|Title||Phenotyping Ethnic Differences in Body Fat Depots|
There are remarkable ethnic differences in the incidence of metabolic syndrome associated features; including insulin resistance, type 2 diabetes, hypertension and cardiovascular diseases. Studies have suggested that South Asians (SA) present an unfavourable body fat phenotype, which includes a pattern of elevated visceral adipose tissue (VAT), and liver fat content; depots strongly associated with the progression of metabolic dysregulation. However, there are a limited number of studies examining body fat composition by ethnicity.
The purpose of this thesis was to comprehensively phenotype VAT, abdominal subcutaneous adipose tissue (ASAT) and liver fat content in Caucasian (Cau), SA and Black African (BA) individuals from a large number of distinct populations.
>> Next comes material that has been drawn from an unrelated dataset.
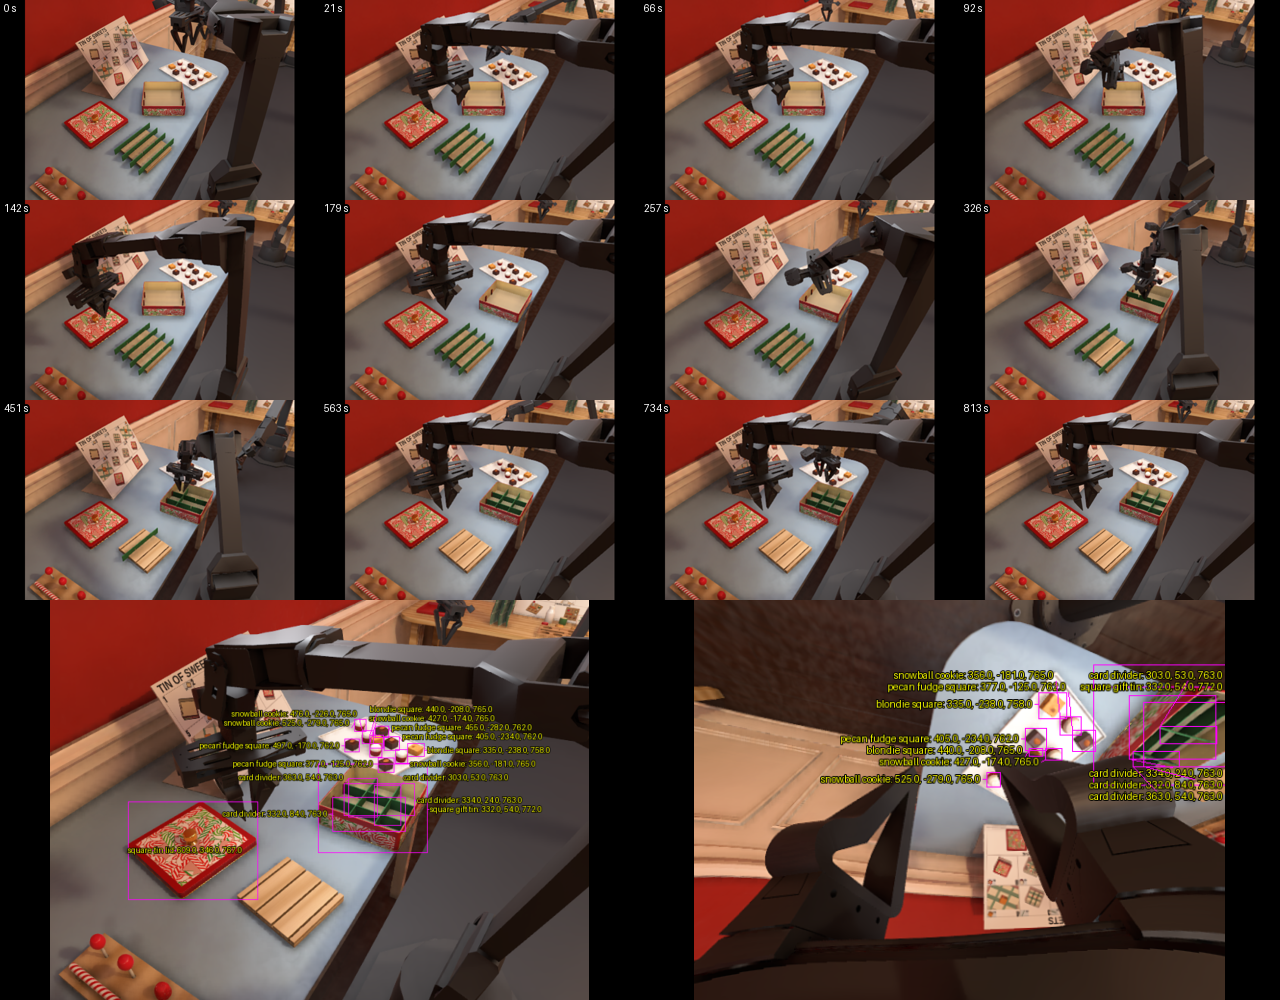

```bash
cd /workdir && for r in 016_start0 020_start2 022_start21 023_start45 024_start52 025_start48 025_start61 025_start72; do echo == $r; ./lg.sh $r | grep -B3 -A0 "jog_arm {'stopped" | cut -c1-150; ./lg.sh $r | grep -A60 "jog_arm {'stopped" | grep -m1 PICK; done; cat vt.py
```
Here, I include data from three adult cohorts: the UK Biobank (n=9533) of mixed ethnicities, the DIRECT cohort (n=1553) of Cau pre-diabetic individuals and The West London Observation (TWLO) cohort (n=747) of mixed ethnicities. In addition, I present data from Pune Maternal Nutrition study (PMNS) cohort; comprising 423 young adults of SA descent in India.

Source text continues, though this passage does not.